Session Extraordinaire d’Août 2025 du Conseil National de la Transition : Les textes fondamentaux devant les députés

Le Conseil National de Transition (CNT) du Mali a récemment franchi une étape décisive en adoptant plusieurs réformes majeures, marquant une volonté forte de moderniser la justice, de consolider la paix et de renforcer la gouvernance. Réuni en séance plénière au Centre International de Conférence de Bamako (CICB), le CNT, sous la direction de l’Honorable Malick Diaw, a approuvé des textes cruciaux avec un large consensus. Les textes passés à l’appréciation du CNT concerne la réforme de l’Administration Pénitentiaire pour renforcer le respect de la dignité et la réinsertion.

En effet, face aux nombreux dysfonctionnements du système pénitentiaire malien, la vétusté des infrastructures, le manque de moyens ainsi que les conditions difficiles de détention jugée souvent inhumaines, le CNT a transformé la Direction Nationale de l’Administration Pénitentiaire et de l’Éducation Surveillée (DNAPES) en Direction Générale de l’Administration Pénitentiaire (DGAP).

Ce projet de loi, adopté avec une quasi-unanimité (122 voix pour), vise à corriger ces failles et à s’aligner sur les engagements internationaux du Mali en matière de droits humains. Il introduit une nouvelle approche, axée sur la sécurité, la réinsertion sociale et la lutte contre la récidive. Pour y parvenir, plusieurs innovations sont prévues notamment la création de cinq sous-directions pour une gestion plus efficace, la mise en place de structures de soutien comme des unités de renseignement pénitentiaire et d’audit interne et l’opérationnalisation de centres de formation professionnelle et de services dédiés aux mineurs, jusqu’ici inexistants.

De plus, la commission des lois a formulé des recommandations importantes, notamment la militarisation du corps des surveillants et la création d’une brigade d’intervention judiciaire, pour garantir la sécurité des établissements.

Le second projet de texte défendu par le Gouvernement devant le CNT est la Charte nationale pour la paix, une charte qui suscite beaucoup d’espoir comme un “contrat social” pour l’avenir

Dans un contexte de crises persistantes depuis son indépendance, le Mali s’est doté d’un outil fondamental pour son avenir : la Charte nationale pour la paix et la réconciliation nationale. Ce projet de loi, adopté à l’unanimité (124 voix pour), est le fruit d’un dialogue national inclusif initié par le président de la Transition.

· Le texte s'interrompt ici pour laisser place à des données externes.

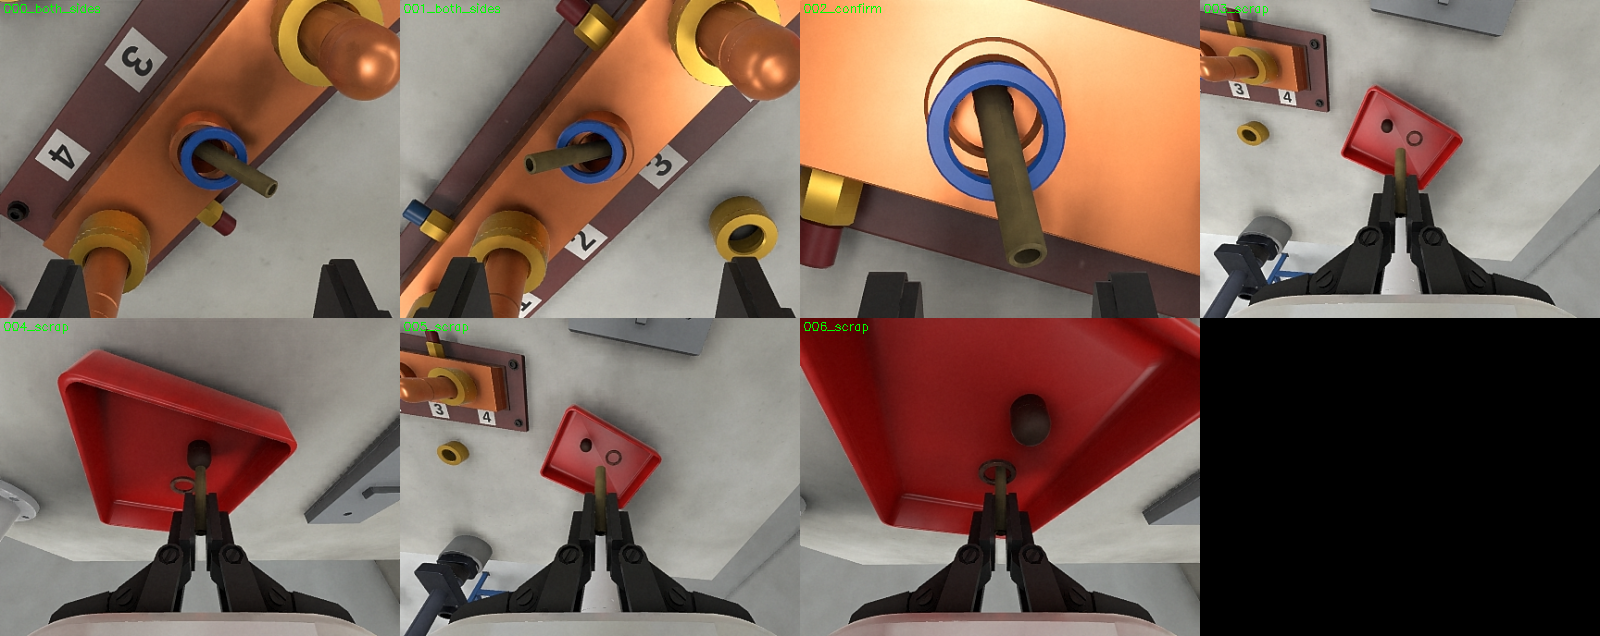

Présentée comme un “contrat social”, la Charte s’inspire des principes de la Constitution de 2023 et vise à les compléter en précisant les mécanismes de mise en œuvre de la paix et de la réconciliation. Son élaboration a impliqué toutes les composantes de la société malienne, garantissant ainsi une large appropriation du texte. Afin d’assurer le succès de cette initiative, le Gouvernement a prévu un plan d’action ambitieux notamment une vaste campagne de sensibilisation et de vulgarisation dans toutes les langues officielles et via les réseaux sociaux, la mobilisation des autorités traditionnelles et religieuses, l’intégration de la Charte dans les programmes scolaires et universitaires et la création d’un observatoire rattaché à la présidence pour superviser sa mise en œuvre.

L’adoption unanime de ce texte envoie un message fort. Le message d’un Mali qui est résolu à surmonter ses divisions et à construire un avenir commun basé sur la paix, la cohésion et la réconciliation. Autres adoptions importantes, le CNT a également adopté, à l’unanimité, une nouvelle délibération de la loi organique sur l’article 153 de la Constitution. Cette révision, demandée par le Président de la République suite à des observations de la Cour constitutionnelle, renforce le cadre juridique de l’exception d’inconstitutionnalité. Cette collaboration constructive entre les pouvoirs exécutif et législatif démontre un engagement commun pour un droit plus robuste et précis.

Enfin, les projets de loi de règlement des budgets de l’État pour les années 2020, 2021 et 2022, soumit par le Ministère de l’économie et des finances, ont été adoptés à l’unanimité, témoignant d’une gestion rigoureuse et transparente des finances publiques.